La palabra «sindéresis» (synteresis) procede de la doctrina estoica del microcosmos y es recogida por la tradición medieval de la conciencia. Su significado exacto sigue siendo confuso, y por eso se convirtió en un obstáculo para el desarrollo esmerado de este plano esencial del problema global de la conciencia. Por eso quisiera, sin embarcarme en una disputa sobre la historia de las ideas, sustituir esta palabra problemática por el más claro concepto platónico de anamnesis, que no sólo es lingüísticamente más claro y filosóficamente más puro y más profundo, sino que, además, está en armonía con motivos esenciales del pensamiento bíblico y con la antropología desarrollada a partir de la Biblia.
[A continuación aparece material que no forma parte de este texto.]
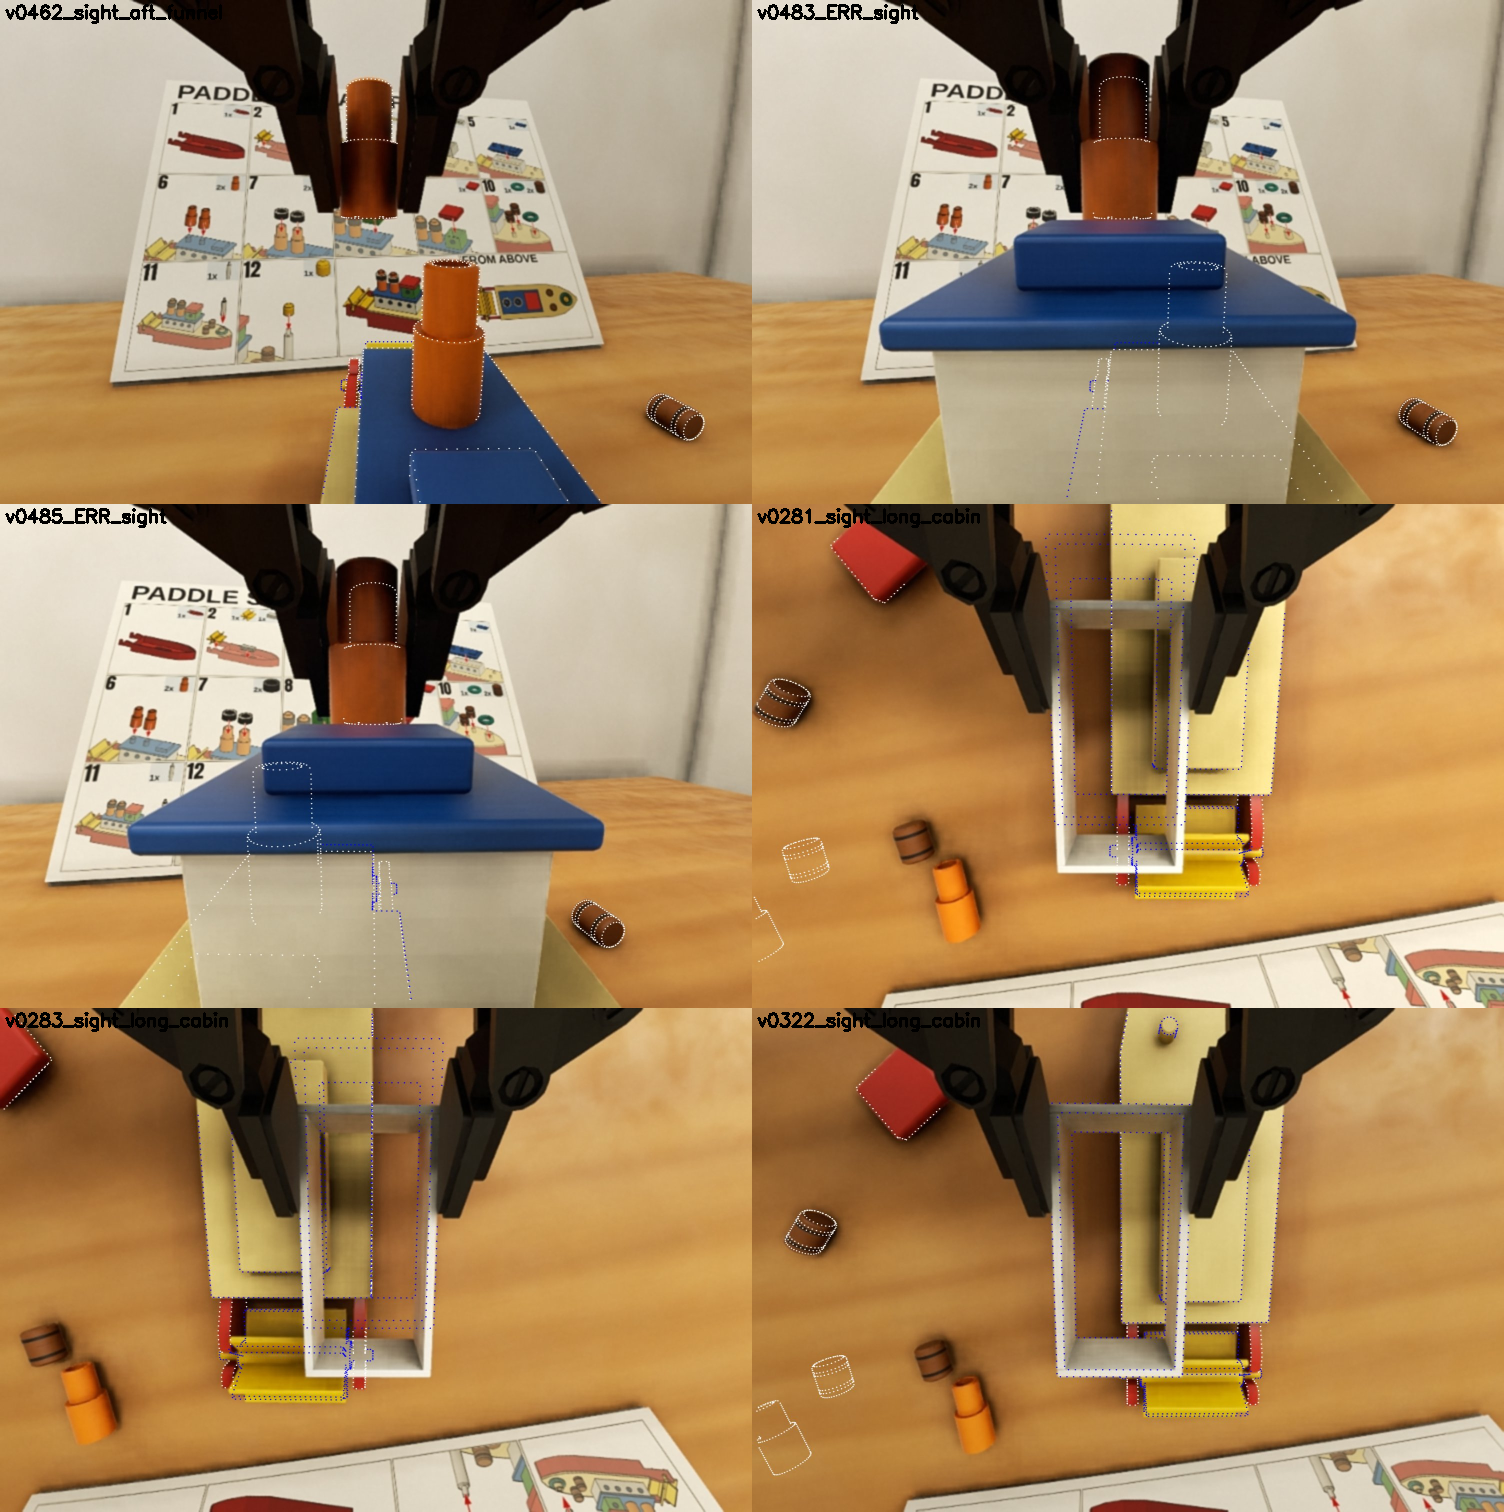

Con la palabra «anamnesis» expresamos aquí exactamente lo que dice San Pablo en el segundo capítulo de la Epístola a los Romanos: «En verdad, cuando los gentiles, guiados por la razón natural, sin Ley, cumplen los preceptos de la Ley, ellos mismos, sin tenerla, son para sí mismos Ley. Y con esto muestran que los preceptos de la Ley están escritos en sus corazones, siendo testigo su conciencia» (2,14‑15). La misma idea se halla enérgicamente desarrollada en las grandes reglas monásticas de San Basilio. En ellas podemos leer: «El amor a Dios no descansa en una disciplina impuesta sobre nosotros desde fuera, sino que está infundida constitutivamente en nuestra razón como una capacidad y una necesidad». San Basilio habla, con palabras que adquirirán gran importancia en la mística medieval, de la «chispa del amor divino albergado en nosotros». Siguiendo el espíritu de la Teología de San Juan, sabe que el amor consiste en cumplir los mandamientos y, por eso, la chispa del amor, sembrada en nosotros de forma proporcionada a nuestra condición creatural, significa «que hemos recibido de antemano en nuestro interior la capacidad y la disposición para cumplir todos los mandamientos divinos... que no son algo impuesto desde fuera». Lo mismo dice San Agustín reduciéndolo todo a su escueta esencia: « No podríamos decir con seguridad que una cosa es mejor que otra si no hubiera sido grabado en nosotros una comprensión fundamental de lo bueno».

Eso significa que el primer estrato, que podemos llamar ontológico, del fenómeno de la conciencia consiste en que en nosotros se ha insertado algo así como unrecuerdo primordial de lo bueno y de lo verdadero (ambos son idénticos), en que existe una íntima tendencia ontológica del ser creado a imagen de Dios a promover lo conveniente a Dios. Su mismo ser está desde su origen en armonía con unas cosas y en contradicción con otras.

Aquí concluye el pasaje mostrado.